Photo Gallery: Anthony Wright pens his first Mexico novel: Infernal Drums

MexConnect contributor Anthony Wright has published his first novel with the Vancouver, Canada-based independent publishing house Moon Willow Press. The novel, called Infernal Drums is set in Mexico and is a heady mix of road tale, occult drama, and dark comedy. Anthony, an Australian, spent a number of years in Mexico City during the 1990s, and began writing for MexConnect at that time. Anthony then spent seven years in Australia before returning to Mexico in 2008. We spoke with Anthony about Infernal Drums.

How did you come to Mexico and how did the idea for the novel come about?

I first came to Mexico in early 1992, and it was very much a deliberate choice since it is obviously a long way from Australia. Not exactly a run over the border. My plans were to travel around the world for a year and return to Australia. I was determined to write in Mexico because I was interested in the Beats and the fact that William Burroughs wrote Junkie in Mexico City. I wanted to get going on my first novel and had some philosophical ideas regarding predestination and fate, but no plot to speak of, so got started on a sort of travelogue. I filled my first Moleskine.

I visited old Beat haunts such as Burroughs’ apartment building in Colonia Roma. I was bewitched by the madness of the city. I met a woman, too, but eventually resumed traveling and headed south. To cut a long story short, I was robbed in Guatemala City, lost all my writing, and ended up back in Mexico City — a simple statement that belies a bureaucratic saga which I won’t go into… I later traveled on to Europe, and then to the Middle East, running out the year I had promised myself.

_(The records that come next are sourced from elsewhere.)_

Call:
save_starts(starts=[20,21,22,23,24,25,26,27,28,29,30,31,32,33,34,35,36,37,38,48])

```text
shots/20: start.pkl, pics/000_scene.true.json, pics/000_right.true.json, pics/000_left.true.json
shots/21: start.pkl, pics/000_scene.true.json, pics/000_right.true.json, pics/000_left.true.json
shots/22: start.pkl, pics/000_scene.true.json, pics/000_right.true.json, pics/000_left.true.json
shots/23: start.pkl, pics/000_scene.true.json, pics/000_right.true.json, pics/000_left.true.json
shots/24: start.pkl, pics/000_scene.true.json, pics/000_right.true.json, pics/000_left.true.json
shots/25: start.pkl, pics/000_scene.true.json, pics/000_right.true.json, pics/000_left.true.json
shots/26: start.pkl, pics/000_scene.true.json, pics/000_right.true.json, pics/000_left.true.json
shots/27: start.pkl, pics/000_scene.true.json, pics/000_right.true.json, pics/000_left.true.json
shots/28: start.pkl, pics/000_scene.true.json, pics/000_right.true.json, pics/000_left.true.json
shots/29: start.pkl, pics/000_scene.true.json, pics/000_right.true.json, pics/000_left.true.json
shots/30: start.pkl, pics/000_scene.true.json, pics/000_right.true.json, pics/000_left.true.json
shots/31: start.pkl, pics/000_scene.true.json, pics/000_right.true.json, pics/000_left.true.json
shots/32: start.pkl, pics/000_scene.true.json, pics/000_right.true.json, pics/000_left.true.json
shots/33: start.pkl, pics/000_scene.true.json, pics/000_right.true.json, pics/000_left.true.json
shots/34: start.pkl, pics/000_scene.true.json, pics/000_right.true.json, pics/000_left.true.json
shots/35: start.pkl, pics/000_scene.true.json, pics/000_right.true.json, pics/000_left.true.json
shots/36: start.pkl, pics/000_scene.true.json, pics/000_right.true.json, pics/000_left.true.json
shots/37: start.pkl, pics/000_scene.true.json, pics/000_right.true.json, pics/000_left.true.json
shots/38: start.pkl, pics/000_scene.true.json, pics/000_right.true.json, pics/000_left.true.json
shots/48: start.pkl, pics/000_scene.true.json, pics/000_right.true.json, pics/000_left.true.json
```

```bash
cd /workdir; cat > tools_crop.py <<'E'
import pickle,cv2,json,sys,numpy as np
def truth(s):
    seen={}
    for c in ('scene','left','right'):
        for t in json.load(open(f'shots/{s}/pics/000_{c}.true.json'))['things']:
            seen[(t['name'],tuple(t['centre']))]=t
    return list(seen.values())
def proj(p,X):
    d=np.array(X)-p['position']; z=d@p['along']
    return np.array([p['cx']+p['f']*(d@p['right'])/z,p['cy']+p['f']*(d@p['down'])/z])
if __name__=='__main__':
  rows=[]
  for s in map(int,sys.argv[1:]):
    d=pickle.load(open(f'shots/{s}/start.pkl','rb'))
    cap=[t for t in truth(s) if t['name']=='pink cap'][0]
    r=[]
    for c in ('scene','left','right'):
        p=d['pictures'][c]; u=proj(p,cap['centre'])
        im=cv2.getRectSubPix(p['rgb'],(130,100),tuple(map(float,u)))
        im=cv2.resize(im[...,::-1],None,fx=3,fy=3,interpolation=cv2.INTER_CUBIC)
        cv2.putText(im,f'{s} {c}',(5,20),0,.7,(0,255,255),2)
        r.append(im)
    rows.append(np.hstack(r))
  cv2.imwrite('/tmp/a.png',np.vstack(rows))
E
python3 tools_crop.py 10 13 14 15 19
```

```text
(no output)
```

I was in Sweden when I decided to return to Mexico instead of Australia. I ended up marrying the woman I had met in Mexico City, and living and working there. We returned to Australia, but came back to Mexico City — with our two children. The ideas I had concerning predestination seemed fulfilled in my life. Mexico certainly was my destiny — for better or worse. I also wrote Infernal Drums and rewrote and rewrote it during the intervening years.

What can readers expect from Infernal Drums?

My novel will appeal to anyone who is interested in Mexico as a setting, even though it essentially concerns the struggles of the characters moving within its realm, foreigners fatalistically drawn to exile as a lifestyle — strangers in a strange land: I am interested in the idea of disappearance as a philosophy.

The novel is marked by a Beat sensibility and contains elements of comedy and religion. I am a big fan of the occult and supernatural genres and combined these within the framework of what is otherwise a road novel. The real road ends and the symbolic road begins in Mexico City.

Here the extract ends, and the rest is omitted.